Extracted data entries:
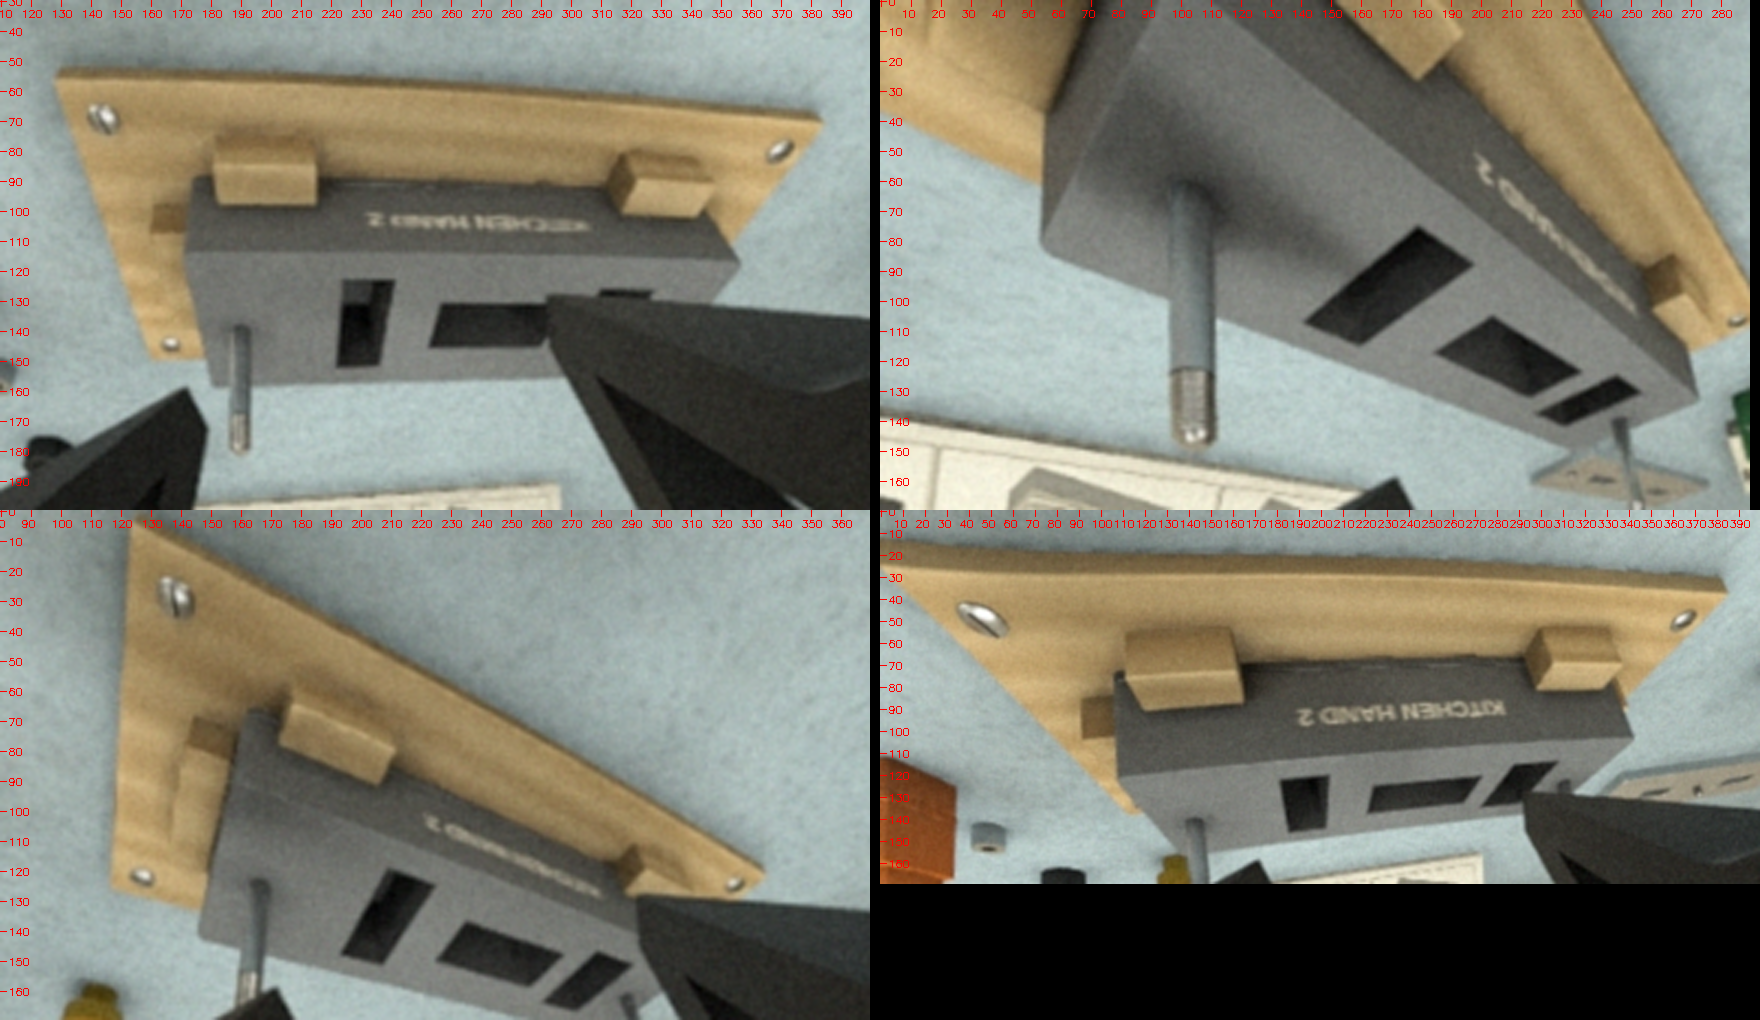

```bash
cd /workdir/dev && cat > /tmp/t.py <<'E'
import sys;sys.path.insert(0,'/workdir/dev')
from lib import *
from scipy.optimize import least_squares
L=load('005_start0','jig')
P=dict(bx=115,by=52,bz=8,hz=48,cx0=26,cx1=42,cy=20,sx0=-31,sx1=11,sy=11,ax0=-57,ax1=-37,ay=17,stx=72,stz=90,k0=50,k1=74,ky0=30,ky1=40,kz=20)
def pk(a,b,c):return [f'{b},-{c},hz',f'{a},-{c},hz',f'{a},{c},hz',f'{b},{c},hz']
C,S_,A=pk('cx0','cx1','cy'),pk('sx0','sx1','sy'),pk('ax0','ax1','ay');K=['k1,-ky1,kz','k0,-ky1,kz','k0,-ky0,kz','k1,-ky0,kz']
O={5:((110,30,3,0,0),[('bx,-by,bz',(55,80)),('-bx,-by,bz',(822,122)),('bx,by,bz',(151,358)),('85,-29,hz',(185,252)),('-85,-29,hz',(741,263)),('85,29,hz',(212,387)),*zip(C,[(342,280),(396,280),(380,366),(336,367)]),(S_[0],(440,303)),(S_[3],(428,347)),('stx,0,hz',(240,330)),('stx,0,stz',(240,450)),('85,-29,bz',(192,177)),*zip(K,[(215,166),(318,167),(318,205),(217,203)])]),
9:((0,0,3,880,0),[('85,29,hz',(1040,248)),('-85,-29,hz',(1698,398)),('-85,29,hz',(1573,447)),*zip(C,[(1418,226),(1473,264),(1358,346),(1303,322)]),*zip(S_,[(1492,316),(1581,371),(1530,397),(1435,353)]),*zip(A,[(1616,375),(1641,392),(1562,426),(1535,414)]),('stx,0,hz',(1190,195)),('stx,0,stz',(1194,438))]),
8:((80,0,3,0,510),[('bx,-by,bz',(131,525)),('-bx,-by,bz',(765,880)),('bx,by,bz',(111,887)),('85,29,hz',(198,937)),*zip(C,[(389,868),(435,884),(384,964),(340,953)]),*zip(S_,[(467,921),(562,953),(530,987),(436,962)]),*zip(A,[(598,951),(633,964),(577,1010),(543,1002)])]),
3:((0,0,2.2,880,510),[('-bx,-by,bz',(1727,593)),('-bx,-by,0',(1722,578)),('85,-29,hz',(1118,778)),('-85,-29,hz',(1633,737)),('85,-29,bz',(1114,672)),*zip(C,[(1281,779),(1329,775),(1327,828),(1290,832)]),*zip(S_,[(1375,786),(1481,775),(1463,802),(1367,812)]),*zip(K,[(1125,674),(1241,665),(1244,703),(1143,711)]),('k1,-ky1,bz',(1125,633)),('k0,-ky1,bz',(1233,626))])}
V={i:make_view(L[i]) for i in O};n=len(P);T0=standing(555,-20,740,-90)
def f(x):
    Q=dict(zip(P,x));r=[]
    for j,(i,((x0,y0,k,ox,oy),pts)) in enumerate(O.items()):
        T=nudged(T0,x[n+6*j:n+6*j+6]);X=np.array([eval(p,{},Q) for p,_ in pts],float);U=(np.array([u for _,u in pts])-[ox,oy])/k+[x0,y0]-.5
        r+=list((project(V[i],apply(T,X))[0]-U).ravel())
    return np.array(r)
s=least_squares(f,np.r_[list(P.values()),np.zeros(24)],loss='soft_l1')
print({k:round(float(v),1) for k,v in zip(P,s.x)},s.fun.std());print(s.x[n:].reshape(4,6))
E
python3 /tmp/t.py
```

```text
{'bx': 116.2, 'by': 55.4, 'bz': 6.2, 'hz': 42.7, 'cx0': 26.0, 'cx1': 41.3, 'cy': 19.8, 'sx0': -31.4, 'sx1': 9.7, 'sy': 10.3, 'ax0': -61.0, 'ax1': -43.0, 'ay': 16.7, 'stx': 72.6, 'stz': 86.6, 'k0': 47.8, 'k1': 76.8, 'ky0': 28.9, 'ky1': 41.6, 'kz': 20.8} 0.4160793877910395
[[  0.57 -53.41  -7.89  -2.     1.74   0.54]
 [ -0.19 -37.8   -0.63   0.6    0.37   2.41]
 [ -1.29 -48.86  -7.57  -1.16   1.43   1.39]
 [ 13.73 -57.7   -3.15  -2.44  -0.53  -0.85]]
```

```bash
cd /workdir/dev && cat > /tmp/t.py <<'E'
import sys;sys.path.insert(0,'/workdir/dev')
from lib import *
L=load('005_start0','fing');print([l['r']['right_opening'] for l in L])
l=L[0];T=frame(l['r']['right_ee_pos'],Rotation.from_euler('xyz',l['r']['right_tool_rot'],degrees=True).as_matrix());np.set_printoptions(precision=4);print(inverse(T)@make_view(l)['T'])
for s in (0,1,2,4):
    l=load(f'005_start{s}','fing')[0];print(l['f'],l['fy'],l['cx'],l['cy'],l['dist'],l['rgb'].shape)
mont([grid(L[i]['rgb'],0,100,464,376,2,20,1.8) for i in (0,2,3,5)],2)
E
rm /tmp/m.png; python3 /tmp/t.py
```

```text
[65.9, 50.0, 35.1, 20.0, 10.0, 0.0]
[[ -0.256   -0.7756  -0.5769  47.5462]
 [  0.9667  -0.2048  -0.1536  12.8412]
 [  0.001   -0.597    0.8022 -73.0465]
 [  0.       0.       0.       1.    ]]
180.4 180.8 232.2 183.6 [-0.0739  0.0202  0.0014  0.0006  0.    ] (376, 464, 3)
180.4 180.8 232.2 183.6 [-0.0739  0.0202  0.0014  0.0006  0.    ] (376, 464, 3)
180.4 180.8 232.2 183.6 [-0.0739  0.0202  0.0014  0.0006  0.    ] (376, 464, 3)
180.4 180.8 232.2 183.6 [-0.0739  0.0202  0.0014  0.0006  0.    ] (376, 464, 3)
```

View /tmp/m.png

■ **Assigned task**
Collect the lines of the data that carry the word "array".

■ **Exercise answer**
        T=nudged(T0,x[n+6*j:n+6*j+6]);X=np.array([eval(p,{},Q) for p,_ in pts],float);U=(np.array([u for _,u in pts])-[ox,oy])/k+[x0,y0]-.5
    return np.array(r)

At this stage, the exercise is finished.